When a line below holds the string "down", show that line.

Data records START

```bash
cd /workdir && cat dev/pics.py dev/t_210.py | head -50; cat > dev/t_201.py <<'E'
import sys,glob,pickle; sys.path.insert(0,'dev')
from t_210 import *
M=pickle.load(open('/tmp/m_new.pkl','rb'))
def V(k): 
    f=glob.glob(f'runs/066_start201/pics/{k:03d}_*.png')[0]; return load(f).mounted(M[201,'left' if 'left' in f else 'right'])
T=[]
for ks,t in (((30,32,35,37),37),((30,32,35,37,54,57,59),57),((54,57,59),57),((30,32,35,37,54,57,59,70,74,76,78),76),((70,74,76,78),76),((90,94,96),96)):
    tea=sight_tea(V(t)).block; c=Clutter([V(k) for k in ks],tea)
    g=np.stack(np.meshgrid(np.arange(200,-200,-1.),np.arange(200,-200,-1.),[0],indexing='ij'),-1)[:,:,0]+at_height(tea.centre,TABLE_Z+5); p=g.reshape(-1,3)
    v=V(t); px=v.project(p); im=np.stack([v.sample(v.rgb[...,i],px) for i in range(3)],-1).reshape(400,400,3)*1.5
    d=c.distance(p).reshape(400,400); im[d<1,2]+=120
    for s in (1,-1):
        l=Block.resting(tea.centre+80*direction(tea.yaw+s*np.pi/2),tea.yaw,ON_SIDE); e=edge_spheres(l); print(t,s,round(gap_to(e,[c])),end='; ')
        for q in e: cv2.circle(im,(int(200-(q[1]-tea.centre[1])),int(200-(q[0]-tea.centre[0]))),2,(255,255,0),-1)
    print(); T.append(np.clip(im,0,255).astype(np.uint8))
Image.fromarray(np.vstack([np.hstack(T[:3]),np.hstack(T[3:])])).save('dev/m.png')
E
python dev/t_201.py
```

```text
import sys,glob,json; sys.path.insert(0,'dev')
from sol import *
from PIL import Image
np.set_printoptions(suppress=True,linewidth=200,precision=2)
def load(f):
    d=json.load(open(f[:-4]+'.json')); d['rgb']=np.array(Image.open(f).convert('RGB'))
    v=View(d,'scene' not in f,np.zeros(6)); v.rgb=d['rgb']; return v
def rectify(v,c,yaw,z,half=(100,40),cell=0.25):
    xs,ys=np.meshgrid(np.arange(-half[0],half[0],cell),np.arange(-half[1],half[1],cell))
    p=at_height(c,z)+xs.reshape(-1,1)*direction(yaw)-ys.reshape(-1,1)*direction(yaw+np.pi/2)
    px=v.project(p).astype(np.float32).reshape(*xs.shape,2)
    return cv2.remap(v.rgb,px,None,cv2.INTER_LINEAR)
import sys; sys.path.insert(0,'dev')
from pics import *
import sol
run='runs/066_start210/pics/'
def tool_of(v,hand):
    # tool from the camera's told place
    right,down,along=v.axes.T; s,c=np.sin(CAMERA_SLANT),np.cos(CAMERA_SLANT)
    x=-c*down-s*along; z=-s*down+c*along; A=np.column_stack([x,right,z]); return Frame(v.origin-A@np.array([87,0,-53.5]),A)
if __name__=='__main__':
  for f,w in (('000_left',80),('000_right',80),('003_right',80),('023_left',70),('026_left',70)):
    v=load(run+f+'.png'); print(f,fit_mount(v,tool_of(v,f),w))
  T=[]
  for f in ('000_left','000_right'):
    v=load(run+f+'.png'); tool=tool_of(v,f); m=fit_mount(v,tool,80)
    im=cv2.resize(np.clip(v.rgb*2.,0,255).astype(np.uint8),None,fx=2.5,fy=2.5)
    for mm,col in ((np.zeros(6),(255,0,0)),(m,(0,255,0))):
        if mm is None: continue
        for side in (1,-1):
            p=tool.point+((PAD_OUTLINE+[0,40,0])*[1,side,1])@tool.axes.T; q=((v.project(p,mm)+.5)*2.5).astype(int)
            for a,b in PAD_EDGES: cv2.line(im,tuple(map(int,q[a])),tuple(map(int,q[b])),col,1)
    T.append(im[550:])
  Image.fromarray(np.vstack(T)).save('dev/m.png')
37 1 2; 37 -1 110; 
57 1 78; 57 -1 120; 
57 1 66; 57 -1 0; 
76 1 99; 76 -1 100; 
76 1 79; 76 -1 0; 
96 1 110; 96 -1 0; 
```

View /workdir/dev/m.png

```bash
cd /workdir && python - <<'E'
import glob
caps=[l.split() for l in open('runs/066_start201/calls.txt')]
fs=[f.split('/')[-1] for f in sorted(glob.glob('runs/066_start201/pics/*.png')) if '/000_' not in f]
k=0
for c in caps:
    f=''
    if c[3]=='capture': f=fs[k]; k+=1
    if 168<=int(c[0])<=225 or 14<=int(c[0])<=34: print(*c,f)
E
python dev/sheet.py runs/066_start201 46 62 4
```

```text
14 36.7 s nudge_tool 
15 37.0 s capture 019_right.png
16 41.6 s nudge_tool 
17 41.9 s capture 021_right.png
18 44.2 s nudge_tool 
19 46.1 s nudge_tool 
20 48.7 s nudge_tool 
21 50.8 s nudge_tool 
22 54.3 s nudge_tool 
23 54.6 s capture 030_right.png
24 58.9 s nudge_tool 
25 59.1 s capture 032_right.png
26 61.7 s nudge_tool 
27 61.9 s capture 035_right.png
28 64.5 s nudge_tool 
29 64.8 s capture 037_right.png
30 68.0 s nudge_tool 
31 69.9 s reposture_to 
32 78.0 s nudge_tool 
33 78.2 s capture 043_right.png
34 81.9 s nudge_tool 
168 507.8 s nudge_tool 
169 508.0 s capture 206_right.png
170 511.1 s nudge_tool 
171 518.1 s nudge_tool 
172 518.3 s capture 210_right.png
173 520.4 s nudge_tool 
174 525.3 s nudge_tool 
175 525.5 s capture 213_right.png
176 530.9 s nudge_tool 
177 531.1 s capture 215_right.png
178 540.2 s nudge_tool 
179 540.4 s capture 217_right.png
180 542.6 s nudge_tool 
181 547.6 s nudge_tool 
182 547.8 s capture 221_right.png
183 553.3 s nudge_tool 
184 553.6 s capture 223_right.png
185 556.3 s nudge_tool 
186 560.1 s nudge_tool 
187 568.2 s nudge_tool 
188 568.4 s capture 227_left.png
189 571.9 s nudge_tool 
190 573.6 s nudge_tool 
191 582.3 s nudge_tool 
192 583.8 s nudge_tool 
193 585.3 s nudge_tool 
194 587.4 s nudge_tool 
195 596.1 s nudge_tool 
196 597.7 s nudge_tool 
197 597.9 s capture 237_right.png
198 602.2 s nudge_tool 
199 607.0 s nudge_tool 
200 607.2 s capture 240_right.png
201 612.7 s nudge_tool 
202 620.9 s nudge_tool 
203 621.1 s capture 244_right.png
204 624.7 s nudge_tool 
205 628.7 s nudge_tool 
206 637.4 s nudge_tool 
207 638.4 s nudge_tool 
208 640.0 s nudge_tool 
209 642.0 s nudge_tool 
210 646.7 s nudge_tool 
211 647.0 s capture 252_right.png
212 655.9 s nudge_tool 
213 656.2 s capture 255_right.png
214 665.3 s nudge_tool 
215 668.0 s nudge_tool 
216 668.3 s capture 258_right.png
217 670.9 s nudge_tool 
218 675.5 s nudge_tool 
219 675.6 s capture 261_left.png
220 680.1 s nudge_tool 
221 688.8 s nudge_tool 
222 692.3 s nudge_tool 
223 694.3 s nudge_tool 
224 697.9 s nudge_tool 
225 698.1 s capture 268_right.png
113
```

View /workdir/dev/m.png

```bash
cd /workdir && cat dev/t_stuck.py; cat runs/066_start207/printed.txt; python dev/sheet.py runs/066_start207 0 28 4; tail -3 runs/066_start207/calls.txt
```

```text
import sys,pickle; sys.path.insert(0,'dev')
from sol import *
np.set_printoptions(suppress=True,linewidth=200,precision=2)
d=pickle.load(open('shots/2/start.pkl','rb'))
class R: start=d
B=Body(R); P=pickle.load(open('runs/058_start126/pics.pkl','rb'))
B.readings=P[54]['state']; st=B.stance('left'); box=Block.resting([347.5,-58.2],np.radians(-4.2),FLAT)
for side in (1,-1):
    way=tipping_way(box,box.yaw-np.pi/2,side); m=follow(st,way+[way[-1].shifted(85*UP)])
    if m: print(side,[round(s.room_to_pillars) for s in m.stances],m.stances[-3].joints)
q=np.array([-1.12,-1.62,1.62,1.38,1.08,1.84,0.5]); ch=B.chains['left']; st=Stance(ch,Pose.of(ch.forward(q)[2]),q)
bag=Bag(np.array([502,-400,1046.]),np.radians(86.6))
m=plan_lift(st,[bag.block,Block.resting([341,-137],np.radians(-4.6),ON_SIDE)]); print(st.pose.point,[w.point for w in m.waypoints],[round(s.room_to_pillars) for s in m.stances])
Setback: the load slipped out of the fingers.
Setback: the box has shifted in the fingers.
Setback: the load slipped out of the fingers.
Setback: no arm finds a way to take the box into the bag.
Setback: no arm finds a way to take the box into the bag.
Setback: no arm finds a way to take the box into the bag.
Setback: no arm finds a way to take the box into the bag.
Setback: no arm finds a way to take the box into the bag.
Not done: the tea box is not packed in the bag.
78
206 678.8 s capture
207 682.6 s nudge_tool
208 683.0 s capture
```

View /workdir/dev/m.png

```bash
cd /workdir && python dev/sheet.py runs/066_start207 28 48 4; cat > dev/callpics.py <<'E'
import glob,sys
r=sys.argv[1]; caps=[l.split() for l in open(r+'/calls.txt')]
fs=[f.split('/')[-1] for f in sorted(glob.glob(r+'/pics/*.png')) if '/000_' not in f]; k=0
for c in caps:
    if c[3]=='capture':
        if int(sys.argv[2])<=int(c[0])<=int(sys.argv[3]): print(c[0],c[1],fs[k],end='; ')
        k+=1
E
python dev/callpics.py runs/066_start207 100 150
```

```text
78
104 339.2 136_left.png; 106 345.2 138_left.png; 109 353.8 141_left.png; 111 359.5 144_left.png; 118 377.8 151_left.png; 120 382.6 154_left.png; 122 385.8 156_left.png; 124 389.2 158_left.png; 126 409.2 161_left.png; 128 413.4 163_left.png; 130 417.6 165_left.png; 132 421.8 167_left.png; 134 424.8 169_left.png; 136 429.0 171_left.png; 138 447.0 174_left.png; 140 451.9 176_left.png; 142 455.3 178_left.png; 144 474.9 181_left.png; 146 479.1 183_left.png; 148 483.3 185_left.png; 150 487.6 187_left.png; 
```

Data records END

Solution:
    right,down,along=v.axes.T; s,c=np.sin(CAMERA_SLANT),np.cos(CAMERA_SLANT)
    x=-c*down-s*along; z=-s*down+c*along; A=np.column_stack([x,right,z]); return Frame(v.origin-A@np.array([87,0,-53.5]),A)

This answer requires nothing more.